Я закрываю глаза и улыбаюсь. Говорят, у некоторых людей бывает дежавю, а может, и у многих – будто момент уже был… Наверно, не очень радостное ощущение. У меня такого не бывает. У меня сейчас другое. Вот словно бы смотрю на себя со стороны. Нет, даже не так… Все, что внутри – ощущаю, не абстрагируюсь, но в то же время, будто я – разлита здесь, в этом парке, или даже по всему городу. И вот я – эдакий эфир и вижу девушку в белом запачканном платье, с дрожащими от весеннего ветра плечиками; с ней – совсем-совсем никого, а над нею – цветущее дерево, а над нею – все небо, тихо обнимающее небо. И ее сердце полно этим миром, влюблено в мир. Все цветки этих деревьев прорастают через ее сердце… А еще ей так плохо. Так плохо, как никогда еще не было в ее коротенькой смешной жизни. Я смотрю на нее, улыбаюсь и чувствую, как это на самом деле красиво. Именно этот момент.
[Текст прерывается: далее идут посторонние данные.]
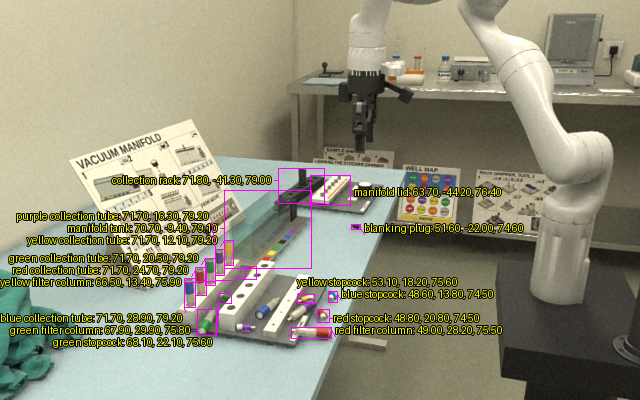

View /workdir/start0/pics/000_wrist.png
Потом будет много глупых слов, истерик, дурных поступков, и просто даже стыдно за нее, но этот момент – не исчезнет. Потому что я его остановила. Здесь. Сейчас. Вот такие случаются странности с моим сознанием. А дежавю – нет, дежавю никогда не было.

 

Я познакомилась с ним в метро – дождливым июньским днем. А может быть, это был вечер августа, делать совершенно нечего, и я зашла в одну знакомую галерею, а там – открытие выставки его работ, о которых я тогда оставила отзыв в альбоме, и он нашел меня по почерку три дня спустя. Или три года. Хотя нет… В подземном переходе он сидел в драных джинсах на земле и бренчал на расстроенной гитаре, и я присела рядом и стала подпевать. Ну хорошо, хорошо. Все было не так.
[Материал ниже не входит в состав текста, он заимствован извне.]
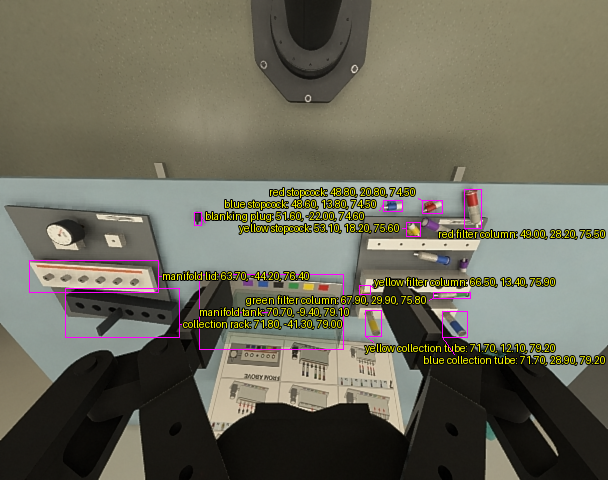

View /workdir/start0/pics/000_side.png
Он пришел ко мне домой. И сказал: «буду у тебя жить». Больше ему было негде. А познакомились мы несколько лет до того, и ничего тогда романтического не произошло. И даже не пришел он ко мне, а в окно залез, на второй этаж. Прихожу вечером домой, а он сидит на моем диване с кухонным ножом в руках, весь небритый, грязненький какой-то, шмыгает носом, а вокруг опилки. А я вместо того, чтобы завопить или разораться, кто это он такой в моей квартире и что я милицию позову, я спрашиваю у него: «зачем намусорил?». Тут следует, наверно, заметить в скобках, что я вовсе не такая аккуратная, какой захотелось тогда показаться, и что без его опилок вокруг был кавардак приличный. «Карандаши тебе точу» – вот что он тогда ответил. И действительно, штук десять цветных карандашей он уже успел наточить – и причем вышло у него очень изящно, я бы так в жизни не смогла – кухонным-то ножом.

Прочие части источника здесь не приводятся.